Toussaint is a French harmonica-playing vocalist whose sound is rooted in Chicago blues; he played at the 2013 Montreal Jazz Festival and his band just took third place in the International Blues Challenge in Memphis.

Also playing Sunday: Lauren Mitchell, a husky-voice, Sarasota-based funk and blues singer and Miami-based Cuban-Italian-American guitarist and vocalist Albert Castiglia.

Earl’s is at the center of the Sebastian riverfront district.

Space Coast Symphony once again proves itself to be accessible to the community, staging affordable concerts right through summer. The Sunday afternoon concert, “An Earth Odyssey,” includes HD footage from NASA as a backdrop with a space theme that could easily interest even children, and a ticket price anyone can afford – literally: $20 in advance, using the website, and free to kids 18 and under and for anyone with a college ID. The orchestra also has a “pay what you can” option for those who demonstrate need.

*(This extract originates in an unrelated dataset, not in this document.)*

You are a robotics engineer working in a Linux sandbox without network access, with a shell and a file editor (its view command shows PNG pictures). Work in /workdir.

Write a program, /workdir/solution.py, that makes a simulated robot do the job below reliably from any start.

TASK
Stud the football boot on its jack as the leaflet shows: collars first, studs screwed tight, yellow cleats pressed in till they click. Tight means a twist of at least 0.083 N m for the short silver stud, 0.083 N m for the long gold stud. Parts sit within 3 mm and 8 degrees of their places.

Music includes a new work by a young University of Central Florida graduate, Adam Lydon, then Robert Shumann’s “Concert Piece for Four Horns and Large Orchestra” and after a break, Richard Strauss’s “Thus Spoke Zarathustra,” the opening theme for Stanley Kubrick’s “2001: A Space Odyssey.”

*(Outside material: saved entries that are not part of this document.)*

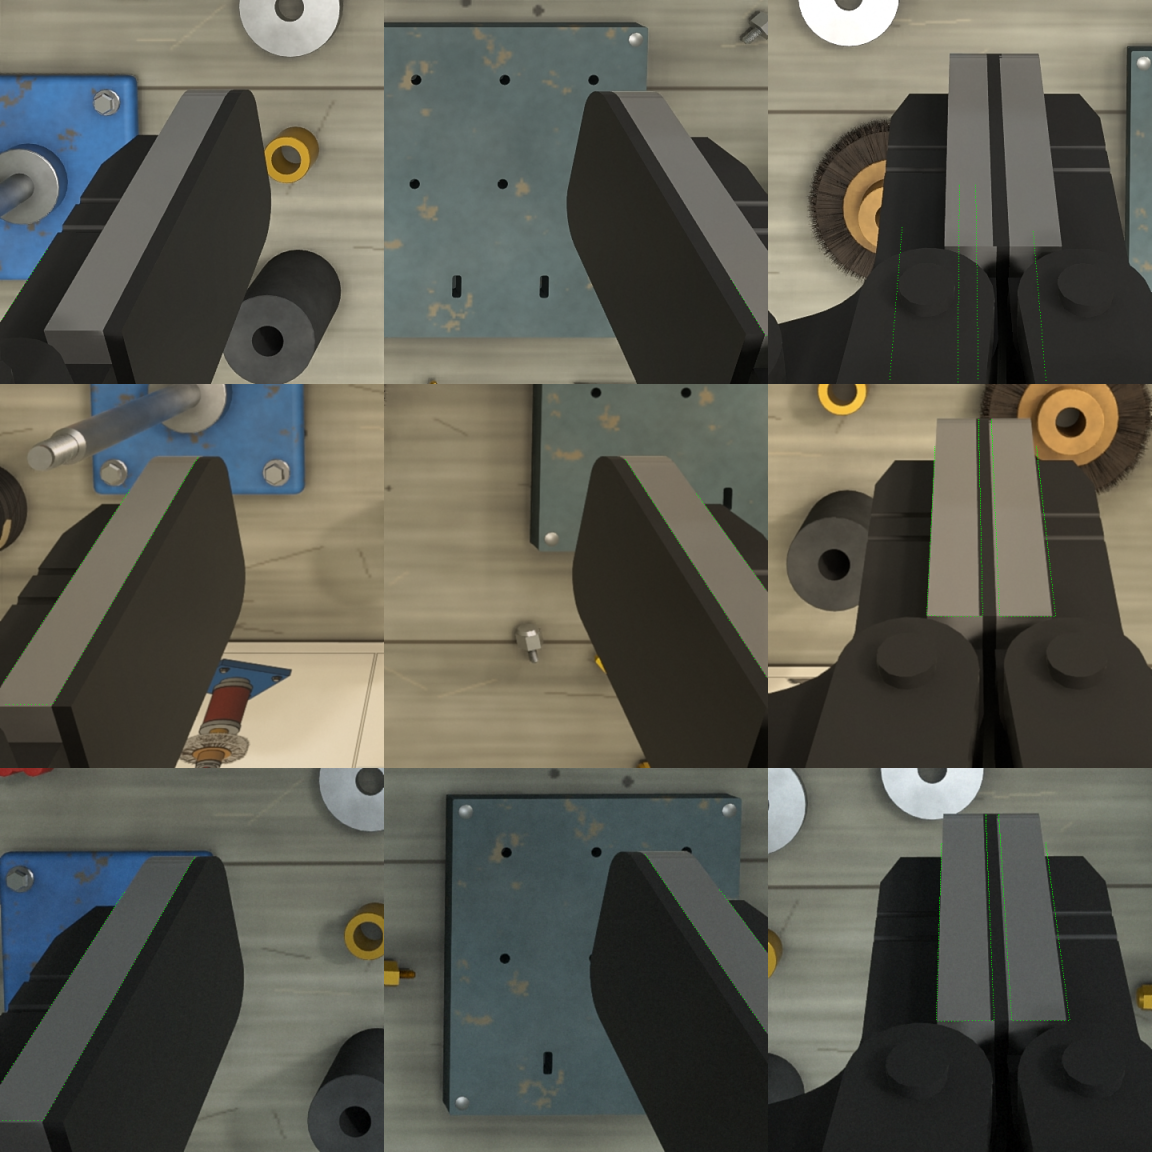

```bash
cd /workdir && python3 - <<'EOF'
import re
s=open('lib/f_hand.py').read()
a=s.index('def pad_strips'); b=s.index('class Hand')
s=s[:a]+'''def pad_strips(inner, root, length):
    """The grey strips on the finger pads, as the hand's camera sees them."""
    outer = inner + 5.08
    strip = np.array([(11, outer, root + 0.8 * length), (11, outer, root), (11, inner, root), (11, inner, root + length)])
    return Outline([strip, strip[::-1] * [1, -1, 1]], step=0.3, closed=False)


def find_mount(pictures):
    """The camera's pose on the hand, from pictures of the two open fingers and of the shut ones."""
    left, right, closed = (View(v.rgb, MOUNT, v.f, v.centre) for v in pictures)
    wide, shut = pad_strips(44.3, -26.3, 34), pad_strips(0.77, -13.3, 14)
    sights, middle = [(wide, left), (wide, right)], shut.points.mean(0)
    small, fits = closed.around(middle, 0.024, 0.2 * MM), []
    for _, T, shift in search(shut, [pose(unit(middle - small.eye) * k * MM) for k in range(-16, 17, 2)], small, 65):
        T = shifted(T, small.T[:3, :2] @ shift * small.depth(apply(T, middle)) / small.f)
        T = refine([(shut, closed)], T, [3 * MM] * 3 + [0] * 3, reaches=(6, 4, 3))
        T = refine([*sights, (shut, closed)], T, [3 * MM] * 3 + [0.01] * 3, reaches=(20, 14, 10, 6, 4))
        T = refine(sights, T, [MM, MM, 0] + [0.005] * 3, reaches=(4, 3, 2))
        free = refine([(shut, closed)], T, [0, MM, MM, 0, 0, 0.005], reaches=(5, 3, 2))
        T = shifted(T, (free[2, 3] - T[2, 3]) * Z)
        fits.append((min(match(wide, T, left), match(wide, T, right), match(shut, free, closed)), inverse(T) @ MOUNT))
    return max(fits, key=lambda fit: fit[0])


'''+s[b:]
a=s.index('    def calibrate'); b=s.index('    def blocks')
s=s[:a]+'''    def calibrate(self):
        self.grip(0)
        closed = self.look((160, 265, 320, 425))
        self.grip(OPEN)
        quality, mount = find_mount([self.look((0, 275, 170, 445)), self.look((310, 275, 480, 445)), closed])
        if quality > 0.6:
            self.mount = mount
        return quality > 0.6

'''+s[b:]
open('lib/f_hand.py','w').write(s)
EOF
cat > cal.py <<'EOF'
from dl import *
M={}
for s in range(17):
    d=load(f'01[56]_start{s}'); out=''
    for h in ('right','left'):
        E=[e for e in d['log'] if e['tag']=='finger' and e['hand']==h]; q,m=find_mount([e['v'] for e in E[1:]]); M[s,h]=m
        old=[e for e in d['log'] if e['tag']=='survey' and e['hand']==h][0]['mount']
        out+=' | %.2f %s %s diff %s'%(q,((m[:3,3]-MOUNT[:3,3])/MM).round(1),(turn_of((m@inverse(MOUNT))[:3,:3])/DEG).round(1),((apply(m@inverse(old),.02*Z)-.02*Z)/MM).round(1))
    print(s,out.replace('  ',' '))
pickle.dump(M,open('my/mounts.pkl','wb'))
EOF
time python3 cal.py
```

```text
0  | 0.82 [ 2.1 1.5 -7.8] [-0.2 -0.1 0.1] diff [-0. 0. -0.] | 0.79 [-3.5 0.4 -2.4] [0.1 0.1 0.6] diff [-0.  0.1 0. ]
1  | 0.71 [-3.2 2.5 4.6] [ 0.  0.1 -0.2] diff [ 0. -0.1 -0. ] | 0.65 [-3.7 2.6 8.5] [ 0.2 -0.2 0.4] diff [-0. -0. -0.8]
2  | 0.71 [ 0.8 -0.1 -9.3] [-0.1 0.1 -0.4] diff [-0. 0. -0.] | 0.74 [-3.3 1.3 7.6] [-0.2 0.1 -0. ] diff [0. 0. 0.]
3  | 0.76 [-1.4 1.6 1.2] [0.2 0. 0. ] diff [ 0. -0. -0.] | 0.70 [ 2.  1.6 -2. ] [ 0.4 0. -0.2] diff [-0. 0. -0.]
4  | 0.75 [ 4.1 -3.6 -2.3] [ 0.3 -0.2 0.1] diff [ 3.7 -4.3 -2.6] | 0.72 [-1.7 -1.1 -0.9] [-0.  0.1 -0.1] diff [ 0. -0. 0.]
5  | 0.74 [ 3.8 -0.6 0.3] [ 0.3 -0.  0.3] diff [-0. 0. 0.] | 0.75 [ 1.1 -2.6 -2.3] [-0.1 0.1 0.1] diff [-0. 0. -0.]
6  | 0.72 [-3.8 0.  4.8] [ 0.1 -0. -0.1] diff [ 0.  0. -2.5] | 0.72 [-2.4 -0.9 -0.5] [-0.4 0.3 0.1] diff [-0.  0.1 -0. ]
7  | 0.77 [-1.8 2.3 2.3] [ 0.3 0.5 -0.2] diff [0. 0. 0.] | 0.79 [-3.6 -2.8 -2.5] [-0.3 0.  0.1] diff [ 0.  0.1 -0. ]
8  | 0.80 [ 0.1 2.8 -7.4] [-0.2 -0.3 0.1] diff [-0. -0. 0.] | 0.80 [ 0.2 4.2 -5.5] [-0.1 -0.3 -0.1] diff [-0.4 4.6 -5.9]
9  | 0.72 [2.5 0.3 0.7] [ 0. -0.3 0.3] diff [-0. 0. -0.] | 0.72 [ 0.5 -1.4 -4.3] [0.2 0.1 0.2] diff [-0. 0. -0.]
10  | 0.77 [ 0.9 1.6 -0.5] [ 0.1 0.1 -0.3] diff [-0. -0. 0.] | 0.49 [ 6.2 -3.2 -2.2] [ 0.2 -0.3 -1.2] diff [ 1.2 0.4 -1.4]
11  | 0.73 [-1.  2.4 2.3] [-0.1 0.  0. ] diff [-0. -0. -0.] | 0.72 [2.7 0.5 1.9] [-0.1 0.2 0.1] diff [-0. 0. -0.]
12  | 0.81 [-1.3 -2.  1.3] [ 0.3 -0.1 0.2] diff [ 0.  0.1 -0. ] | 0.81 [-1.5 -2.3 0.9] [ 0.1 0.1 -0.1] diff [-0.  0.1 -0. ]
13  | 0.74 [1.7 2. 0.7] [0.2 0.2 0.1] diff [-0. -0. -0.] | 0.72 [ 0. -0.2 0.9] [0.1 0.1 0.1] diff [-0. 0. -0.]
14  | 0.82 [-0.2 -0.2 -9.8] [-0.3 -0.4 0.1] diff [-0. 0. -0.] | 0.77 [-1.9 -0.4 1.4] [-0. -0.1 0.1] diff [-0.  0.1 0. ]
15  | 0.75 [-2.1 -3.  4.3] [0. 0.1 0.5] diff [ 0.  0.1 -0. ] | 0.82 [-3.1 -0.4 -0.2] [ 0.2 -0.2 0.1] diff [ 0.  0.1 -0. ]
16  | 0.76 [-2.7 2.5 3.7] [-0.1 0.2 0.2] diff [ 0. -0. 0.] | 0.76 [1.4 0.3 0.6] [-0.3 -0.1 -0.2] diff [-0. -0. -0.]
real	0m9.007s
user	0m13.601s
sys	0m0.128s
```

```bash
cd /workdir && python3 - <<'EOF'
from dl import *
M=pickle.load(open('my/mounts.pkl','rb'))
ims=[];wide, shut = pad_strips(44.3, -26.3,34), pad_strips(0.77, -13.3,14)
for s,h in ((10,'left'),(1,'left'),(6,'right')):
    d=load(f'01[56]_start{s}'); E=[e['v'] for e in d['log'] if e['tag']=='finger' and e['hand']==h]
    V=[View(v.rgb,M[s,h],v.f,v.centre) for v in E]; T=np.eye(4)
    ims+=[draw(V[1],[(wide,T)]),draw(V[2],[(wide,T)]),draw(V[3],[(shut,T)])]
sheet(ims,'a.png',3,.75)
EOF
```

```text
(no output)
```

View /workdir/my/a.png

Sunday’s concert is at 3 p.m. at the Vero Beach High School Performing Arts Center.

This is the last weekend to see the exhibit “Environmental Photography” at the Vero Beach Museum of Art. The show includes the work of photographic artists concerned with endangered wildlife, climate change, pollution, and erosion. The show includes photos by James Balog, a renowned photographer who has spent much of the past 35 year shooting subjects like polar ice and old-growth forests as well as endangered animals. His parents, James and Alvina Balog, live in Vero and are avid supporters of the museum.

A second exhibit at the Vero museum, “Embracing Space and Color: Art On and Off the Walls, remains in place through the first week of June. Curated by the museum’s Jay Williams, the wide-ranging show includes both sculpture and painting and has a work by Devorah Sperber that recreates famous artworks upside down, using spools of colored thread in a pixelated effect. The image is turned right-side up by peering through a glass ball hanging in front of the artworks.

At the Foosaner Museum in the charming – if underpopulated — Eau Gallie Arts District in Melbourne, an exhibition of Japanese woodcuts gleaned from the vast collection of Syracuse University. “Ukiyo-e to Shin Hanga” includes 40 works from the color ukiyo-e printmaking from the 18th and 19th centuries, to the 20th century prints of the Shin Hanga movement. In tandem with the Syracuse prints, the museum is offering a second exhibit comprising kimono, more prints, swords, and decorative objects from the collections of both the Foosaner and its sister museum, the Ruth Funk Museum of Textile Arts.

Both museums are part of Florida Institute of Technology.

And in West Palm Beach, it’s the last weekend for the Norton Museum of Art’s “High Tea: Glorious Manifestations East and West.” The exhibit includes 100 pieces spanning 1,200 years of tea service from Asia, Europe and the U.S. No doubt Vero’s Mad Tea-Potters already heard of this one through Tea and Chi owner Maria Sparsis, a potter herself.

Stuart’s Elliott Museum on South Hutchinson Island is hosting an exhibit of 40 chairs representing 200 years of American design. The show, curated by the Museum of Contemporary Art, Jacksonville, includes works by Frank Gehry, the Stickley brothers, Frank Lloyd Wright, Charles and Ray Eames and Isamu Noguchi.